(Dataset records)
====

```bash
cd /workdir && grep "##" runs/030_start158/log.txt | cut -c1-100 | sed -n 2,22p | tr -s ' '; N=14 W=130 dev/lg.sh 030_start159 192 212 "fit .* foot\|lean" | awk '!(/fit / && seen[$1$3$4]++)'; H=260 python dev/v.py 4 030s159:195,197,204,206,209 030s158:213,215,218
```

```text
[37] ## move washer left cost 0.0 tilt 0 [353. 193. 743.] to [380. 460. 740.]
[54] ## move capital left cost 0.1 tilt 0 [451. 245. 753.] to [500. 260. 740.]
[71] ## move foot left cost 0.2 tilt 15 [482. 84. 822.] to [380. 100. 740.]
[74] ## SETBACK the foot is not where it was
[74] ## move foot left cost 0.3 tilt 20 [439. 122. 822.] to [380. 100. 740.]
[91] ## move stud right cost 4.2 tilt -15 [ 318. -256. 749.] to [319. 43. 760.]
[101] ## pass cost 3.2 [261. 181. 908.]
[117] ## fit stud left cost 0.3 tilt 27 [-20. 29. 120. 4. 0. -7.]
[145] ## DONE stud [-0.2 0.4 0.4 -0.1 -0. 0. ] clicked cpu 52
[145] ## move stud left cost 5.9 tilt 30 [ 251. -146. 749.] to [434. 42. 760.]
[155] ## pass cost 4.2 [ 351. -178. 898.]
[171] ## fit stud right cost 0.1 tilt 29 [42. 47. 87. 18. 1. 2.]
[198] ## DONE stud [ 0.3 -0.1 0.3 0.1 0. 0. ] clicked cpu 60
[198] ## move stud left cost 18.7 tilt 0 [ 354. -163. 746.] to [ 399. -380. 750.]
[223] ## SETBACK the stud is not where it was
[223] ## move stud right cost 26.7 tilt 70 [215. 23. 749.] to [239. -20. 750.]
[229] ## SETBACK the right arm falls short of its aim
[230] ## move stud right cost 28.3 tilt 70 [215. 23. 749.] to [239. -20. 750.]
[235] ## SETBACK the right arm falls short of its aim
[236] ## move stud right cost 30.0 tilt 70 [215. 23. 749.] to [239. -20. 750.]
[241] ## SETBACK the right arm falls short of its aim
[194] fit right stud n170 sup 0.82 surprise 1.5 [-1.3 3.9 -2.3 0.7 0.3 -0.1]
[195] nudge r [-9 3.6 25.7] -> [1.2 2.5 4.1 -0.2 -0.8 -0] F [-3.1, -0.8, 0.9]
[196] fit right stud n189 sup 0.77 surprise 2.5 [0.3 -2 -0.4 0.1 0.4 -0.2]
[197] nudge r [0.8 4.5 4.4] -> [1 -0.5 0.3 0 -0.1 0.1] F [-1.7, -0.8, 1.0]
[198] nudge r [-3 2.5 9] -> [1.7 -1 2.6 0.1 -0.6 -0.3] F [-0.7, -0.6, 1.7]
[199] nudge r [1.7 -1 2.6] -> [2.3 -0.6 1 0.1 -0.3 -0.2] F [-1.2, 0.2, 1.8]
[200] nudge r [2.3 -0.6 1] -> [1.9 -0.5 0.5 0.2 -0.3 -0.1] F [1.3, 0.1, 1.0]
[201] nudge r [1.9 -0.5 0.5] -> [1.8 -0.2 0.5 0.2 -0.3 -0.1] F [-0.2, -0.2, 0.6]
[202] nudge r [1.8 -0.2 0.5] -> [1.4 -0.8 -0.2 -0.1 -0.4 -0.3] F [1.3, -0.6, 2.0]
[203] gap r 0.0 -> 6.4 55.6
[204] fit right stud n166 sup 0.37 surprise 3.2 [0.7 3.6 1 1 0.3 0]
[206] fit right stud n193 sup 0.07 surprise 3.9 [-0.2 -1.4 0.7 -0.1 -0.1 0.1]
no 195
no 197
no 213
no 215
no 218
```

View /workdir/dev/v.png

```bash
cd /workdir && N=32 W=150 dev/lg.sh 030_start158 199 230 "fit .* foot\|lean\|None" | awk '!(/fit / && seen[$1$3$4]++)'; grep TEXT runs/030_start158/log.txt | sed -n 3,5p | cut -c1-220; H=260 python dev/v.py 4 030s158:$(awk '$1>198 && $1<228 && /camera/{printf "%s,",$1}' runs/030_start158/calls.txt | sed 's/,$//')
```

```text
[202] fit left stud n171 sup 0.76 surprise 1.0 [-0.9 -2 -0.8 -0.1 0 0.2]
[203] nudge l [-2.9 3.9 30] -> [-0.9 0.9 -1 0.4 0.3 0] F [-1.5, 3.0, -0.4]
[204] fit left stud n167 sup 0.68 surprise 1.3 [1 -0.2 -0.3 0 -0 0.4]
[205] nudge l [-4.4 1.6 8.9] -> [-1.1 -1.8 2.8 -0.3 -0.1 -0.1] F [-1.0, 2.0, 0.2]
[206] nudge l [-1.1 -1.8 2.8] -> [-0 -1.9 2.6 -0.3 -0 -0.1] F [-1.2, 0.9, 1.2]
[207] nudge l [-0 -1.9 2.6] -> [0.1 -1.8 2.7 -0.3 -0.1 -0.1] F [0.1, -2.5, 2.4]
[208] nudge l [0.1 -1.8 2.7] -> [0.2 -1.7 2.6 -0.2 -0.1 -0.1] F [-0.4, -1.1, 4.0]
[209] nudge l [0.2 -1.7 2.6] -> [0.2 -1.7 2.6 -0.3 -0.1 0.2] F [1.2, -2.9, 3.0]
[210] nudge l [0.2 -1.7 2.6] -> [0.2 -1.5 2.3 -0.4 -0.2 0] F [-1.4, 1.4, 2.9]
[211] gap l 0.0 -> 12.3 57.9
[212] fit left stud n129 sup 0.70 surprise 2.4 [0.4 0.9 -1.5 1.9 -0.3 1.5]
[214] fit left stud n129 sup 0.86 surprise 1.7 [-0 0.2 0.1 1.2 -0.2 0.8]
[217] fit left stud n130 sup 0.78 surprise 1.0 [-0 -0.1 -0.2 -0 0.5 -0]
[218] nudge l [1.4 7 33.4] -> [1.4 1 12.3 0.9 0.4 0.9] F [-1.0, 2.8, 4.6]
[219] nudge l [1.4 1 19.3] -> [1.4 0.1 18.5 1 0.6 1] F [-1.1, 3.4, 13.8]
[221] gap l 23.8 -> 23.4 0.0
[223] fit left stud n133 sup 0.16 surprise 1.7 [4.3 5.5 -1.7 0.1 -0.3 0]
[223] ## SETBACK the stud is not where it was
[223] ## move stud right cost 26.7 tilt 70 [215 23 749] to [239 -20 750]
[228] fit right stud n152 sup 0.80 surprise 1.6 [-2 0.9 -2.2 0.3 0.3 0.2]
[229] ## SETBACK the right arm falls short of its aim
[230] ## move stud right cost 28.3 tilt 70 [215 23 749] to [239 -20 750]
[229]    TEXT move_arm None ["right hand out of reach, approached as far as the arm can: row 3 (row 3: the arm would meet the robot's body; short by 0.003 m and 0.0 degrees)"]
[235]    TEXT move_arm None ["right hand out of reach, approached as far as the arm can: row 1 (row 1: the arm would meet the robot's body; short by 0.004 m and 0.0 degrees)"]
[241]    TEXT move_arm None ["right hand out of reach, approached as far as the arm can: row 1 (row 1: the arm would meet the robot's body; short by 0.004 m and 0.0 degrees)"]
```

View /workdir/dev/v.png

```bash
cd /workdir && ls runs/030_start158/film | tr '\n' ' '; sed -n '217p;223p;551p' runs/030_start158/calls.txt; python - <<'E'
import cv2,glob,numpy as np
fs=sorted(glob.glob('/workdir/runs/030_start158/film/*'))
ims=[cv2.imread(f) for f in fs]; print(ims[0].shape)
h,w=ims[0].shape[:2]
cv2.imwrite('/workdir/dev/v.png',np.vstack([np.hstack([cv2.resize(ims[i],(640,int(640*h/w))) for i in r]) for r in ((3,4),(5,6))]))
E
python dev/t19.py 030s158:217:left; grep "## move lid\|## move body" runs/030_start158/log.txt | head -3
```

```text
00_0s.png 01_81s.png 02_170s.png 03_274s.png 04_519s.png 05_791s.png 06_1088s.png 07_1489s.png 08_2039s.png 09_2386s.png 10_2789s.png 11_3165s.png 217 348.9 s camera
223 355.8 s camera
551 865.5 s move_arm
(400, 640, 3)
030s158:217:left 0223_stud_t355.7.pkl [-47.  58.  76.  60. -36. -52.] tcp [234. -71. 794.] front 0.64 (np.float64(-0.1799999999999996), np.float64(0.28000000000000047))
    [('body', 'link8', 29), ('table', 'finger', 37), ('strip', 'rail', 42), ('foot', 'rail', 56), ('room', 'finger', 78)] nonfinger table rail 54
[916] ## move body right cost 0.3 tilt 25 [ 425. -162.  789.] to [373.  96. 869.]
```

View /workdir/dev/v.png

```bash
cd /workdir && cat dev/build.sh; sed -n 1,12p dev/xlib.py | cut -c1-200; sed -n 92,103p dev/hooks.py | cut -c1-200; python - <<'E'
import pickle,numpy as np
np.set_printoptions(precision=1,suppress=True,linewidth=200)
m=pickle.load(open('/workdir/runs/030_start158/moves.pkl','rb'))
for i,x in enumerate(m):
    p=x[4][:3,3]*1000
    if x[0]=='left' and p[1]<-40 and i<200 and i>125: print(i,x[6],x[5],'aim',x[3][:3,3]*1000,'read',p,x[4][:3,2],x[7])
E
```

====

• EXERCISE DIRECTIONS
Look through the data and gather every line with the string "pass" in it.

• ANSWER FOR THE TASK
[101] ## pass cost 3.2 [261. 181. 908.]
[155] ## pass cost 4.2 [ 351. -178. 898.]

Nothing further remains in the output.